Maureen: Re: Work to be done: culture/econ

j-harsin at nwu.edu j-harsin at nwu.edu
Sat Mar 6 19:39:19 PST 1999


Hi, Maureen. I think I see what you're getting at. Your point about "the last instance" may be correct, but to be honest, I'm not sure how critically (and historically, practically, in terms of always trying to inform practice by certain theory and principles) productive the which came first chicken/egg? question is. You seem to be aware of that seminal British cultural studies debate (Stuart Hall: "Two Paradigms) over culturalism and economic structuralism, base/superstructure.The point I'm making is the one Hall made then but which apparently needs to be made again and again on the left. What I'm talking about erases the slash in terms of a mechanistic materialism that speaks of economics as completely non-relational entities--which I'm saying is clearly the wrong way to understand how major economic changes both come about, implement themselves, and then maintain or legitimate themselves. Capital and economics too often, I think, are spoken of as forces that just invisibly sweep over a way of life, reorganize it (by rude force, though that is certainly there in many instances) without having to do any rhetorical/signification work. This is certainly not the case. It must negotiate what already exists, it must assimilate, it must legitimate itself in the most rhetorical of ways. The ruling class's traditional intellectuals legitimated changes via narratives of social Darwinism, "scientific racism," and, like I said, certain rhetorics of gendered practices.

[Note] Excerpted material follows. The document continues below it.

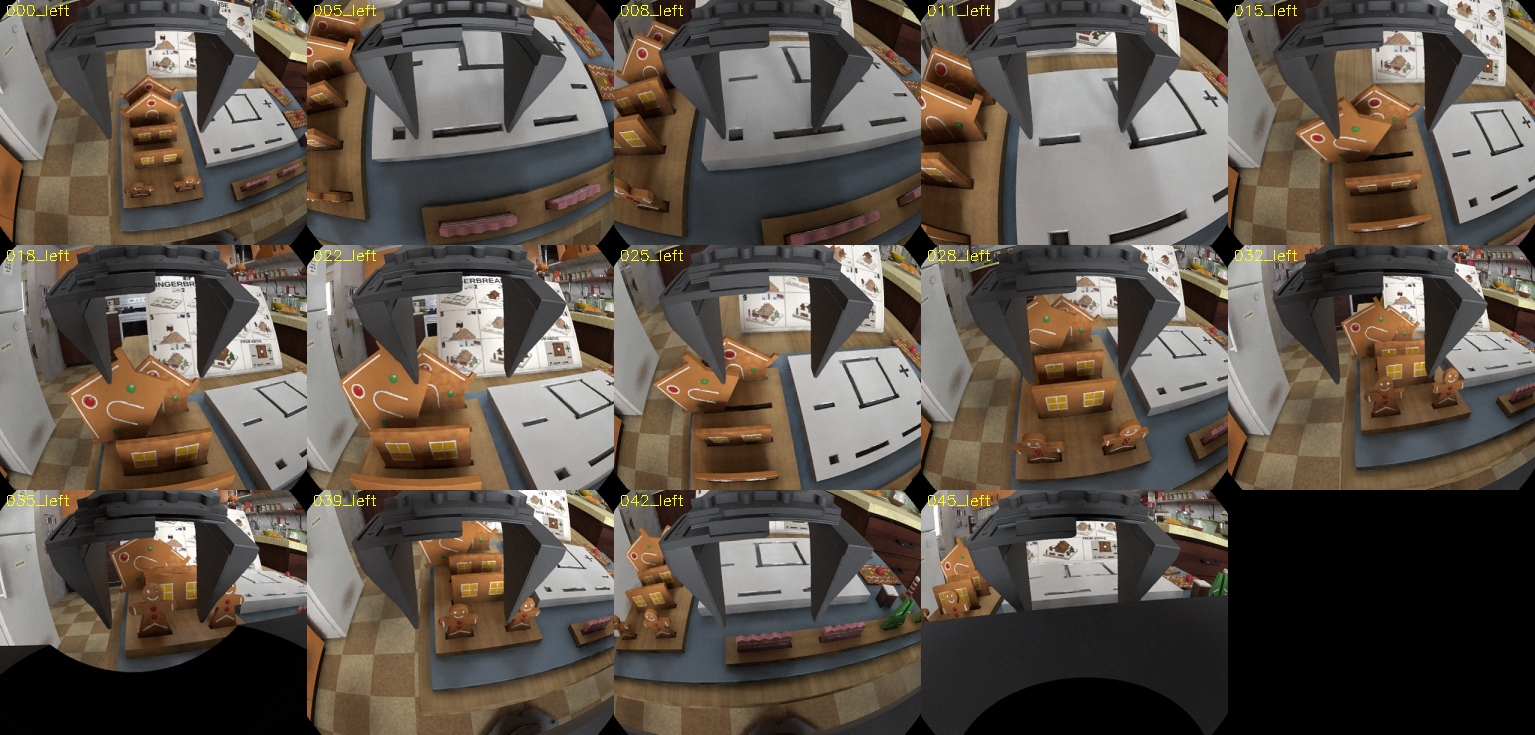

Socio-economic changes are both enabled by and then legitimated through cultural frameworks--discourses and practices. Cheers! Jayson
>Jayson,
>
>I don't know too much about the period you want to research, but it sounds
>like the linkages you want to explore are important ones. OTOH, when you
>say,
>
>>I'm with you on erasing that slash. That's what interested me in the
>>Meaghan Morris-type cultural studies when I went back to grad school.
>>>How do major economic changes that in turn organize social and political
>>>life in significant ways get implemented? It's a very important
>>>question. Culture is the answer.
>
>I'm not sure how this erases the slash. If "culture" is what explains how
>those economic changes could implement themselves, then you seem to be
>casting economics (the laws of capitalist development or something), as the
>motor, and culture as a separate, dependent variable. That's certainly an
>approach a lot of people insightful people have taken over the years, but
>it does sound "materialist" in the last instance. Or am I misunderstanding
>you?
>
>Maureen

-- jayson perry harsin Dept. of Communication Studies Northwestern University j-harsin at nwu.edu (773)508-4062 WNUR's Southbound Train spins Insurgent Country 89.3 fm Sundays 9:00-11:00 p.m. (listen on the Net at www.wnur.org)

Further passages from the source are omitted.